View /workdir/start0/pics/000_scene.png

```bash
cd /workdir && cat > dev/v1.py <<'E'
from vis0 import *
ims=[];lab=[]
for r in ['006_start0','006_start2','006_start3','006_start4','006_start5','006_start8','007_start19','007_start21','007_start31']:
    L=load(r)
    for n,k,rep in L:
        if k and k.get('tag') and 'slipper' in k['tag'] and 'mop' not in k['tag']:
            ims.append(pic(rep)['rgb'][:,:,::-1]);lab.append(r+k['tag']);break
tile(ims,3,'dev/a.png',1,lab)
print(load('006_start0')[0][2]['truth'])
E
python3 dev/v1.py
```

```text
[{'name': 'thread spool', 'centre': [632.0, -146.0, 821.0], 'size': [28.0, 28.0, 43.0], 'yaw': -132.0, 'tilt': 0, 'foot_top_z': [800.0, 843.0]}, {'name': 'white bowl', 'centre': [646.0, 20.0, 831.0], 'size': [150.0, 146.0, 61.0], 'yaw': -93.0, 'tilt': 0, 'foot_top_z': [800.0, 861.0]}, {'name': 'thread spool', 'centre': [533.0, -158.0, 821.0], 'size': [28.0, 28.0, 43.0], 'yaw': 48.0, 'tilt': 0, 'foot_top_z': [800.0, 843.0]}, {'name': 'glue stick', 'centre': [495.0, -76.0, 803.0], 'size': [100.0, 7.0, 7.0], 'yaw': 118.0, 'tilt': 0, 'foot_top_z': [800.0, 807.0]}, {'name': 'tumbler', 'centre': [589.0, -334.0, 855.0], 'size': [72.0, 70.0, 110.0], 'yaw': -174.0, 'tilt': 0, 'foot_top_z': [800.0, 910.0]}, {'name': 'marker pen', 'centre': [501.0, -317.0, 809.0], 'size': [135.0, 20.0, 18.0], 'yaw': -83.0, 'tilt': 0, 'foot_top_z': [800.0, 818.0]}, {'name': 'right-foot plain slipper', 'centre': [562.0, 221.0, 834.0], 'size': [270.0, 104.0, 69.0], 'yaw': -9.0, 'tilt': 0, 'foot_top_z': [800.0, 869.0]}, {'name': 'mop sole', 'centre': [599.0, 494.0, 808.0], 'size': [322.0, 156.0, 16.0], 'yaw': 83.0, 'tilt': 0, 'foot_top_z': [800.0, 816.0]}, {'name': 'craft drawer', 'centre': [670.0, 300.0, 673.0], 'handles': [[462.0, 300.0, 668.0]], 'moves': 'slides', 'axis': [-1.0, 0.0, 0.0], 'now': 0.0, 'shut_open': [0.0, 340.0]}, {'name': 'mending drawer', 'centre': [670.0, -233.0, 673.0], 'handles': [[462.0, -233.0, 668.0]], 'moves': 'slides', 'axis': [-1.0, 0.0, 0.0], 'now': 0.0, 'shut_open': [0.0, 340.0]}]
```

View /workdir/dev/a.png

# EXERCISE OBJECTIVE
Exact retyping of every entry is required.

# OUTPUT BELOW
View /workdir/start0/pics/000_scene.png

```bash
cd /workdir && cat > dev/v1.py <<'E'
from vis0 import *
ims=[];lab=[]
for r in ['006_start0','006_start2','006_start3','006_start4','006_start5','006_start8','007_start19','007_start21','007_start31']:
    L=load(r)
    for n,k,rep in L:
        if k and k.get('tag') and 'slipper' in k['tag'] and 'mop' not in k['tag']:
            ims.append(pic(rep)['rgb'][:,:,::-1]);lab.append(r+k['tag']);break
tile(ims,3,'dev/a.png',1,lab)
print(load('006_start0')[0][2]['truth'])
E
python3 dev/v1.py
```

```text
[{'name': 'thread spool', 'centre': [632.0, -146.0, 821.0], 'size': [28.0, 28.0, 43.0], 'yaw': -132.0, 'tilt': 0, 'foot_top_z': [800.0, 843.0]}, {'name': 'white bowl', 'centre': [646.0, 20.0, 831.0], 'size': [150.0, 146.0, 61.0], 'yaw': -93.0, 'tilt': 0, 'foot_top_z': [800.0, 861.0]}, {'name': 'thread spool', 'centre': [533.0, -158.0, 821.0], 'size': [28.0, 28.0, 43.0], 'yaw': 48.0, 'tilt': 0, 'foot_top_z': [800.0, 843.0]}, {'name': 'glue stick', 'centre': [495.0, -76.0, 803.0], 'size': [100.0, 7.0, 7.0], 'yaw': 118.0, 'tilt': 0, 'foot_top_z': [800.0, 807.0]}, {'name': 'tumbler', 'centre': [589.0, -334.0, 855.0], 'size': [72.0, 70.0, 110.0], 'yaw': -174.0, 'tilt': 0, 'foot_top_z': [800.0, 910.0]}, {'name': 'marker pen', 'centre': [501.0, -317.0, 809.0], 'size': [135.0, 20.0, 18.0], 'yaw': -83.0, 'tilt': 0, 'foot_top_z': [800.0, 818.0]}, {'name': 'right-foot plain slipper', 'centre': [562.0, 221.0, 834.0], 'size': [270.0, 104.0, 69.0], 'yaw': -9.0, 'tilt': 0, 'foot_top_z': [800.0, 869.0]}, {'name': 'mop sole', 'centre': [599.0, 494.0, 808.0], 'size': [322.0, 156.0, 16.0], 'yaw': 83.0, 'tilt': 0, 'foot_top_z': [800.0, 816.0]}, {'name': 'craft drawer', 'centre': [670.0, 300.0, 673.0], 'handles': [[462.0, 300.0, 668.0]], 'moves': 'slides', 'axis': [-1.0, 0.0, 0.0], 'now': 0.0, 'shut_open': [0.0, 340.0]}, {'name': 'mending drawer', 'centre': [670.0, -233.0, 673.0], 'handles': [[462.0, -233.0, 668.0]], 'moves': 'slides', 'axis': [-1.0, 0.0, 0.0], 'now': 0.0, 'shut_open': [0.0, 340.0]}]
```

View /workdir/dev/a.png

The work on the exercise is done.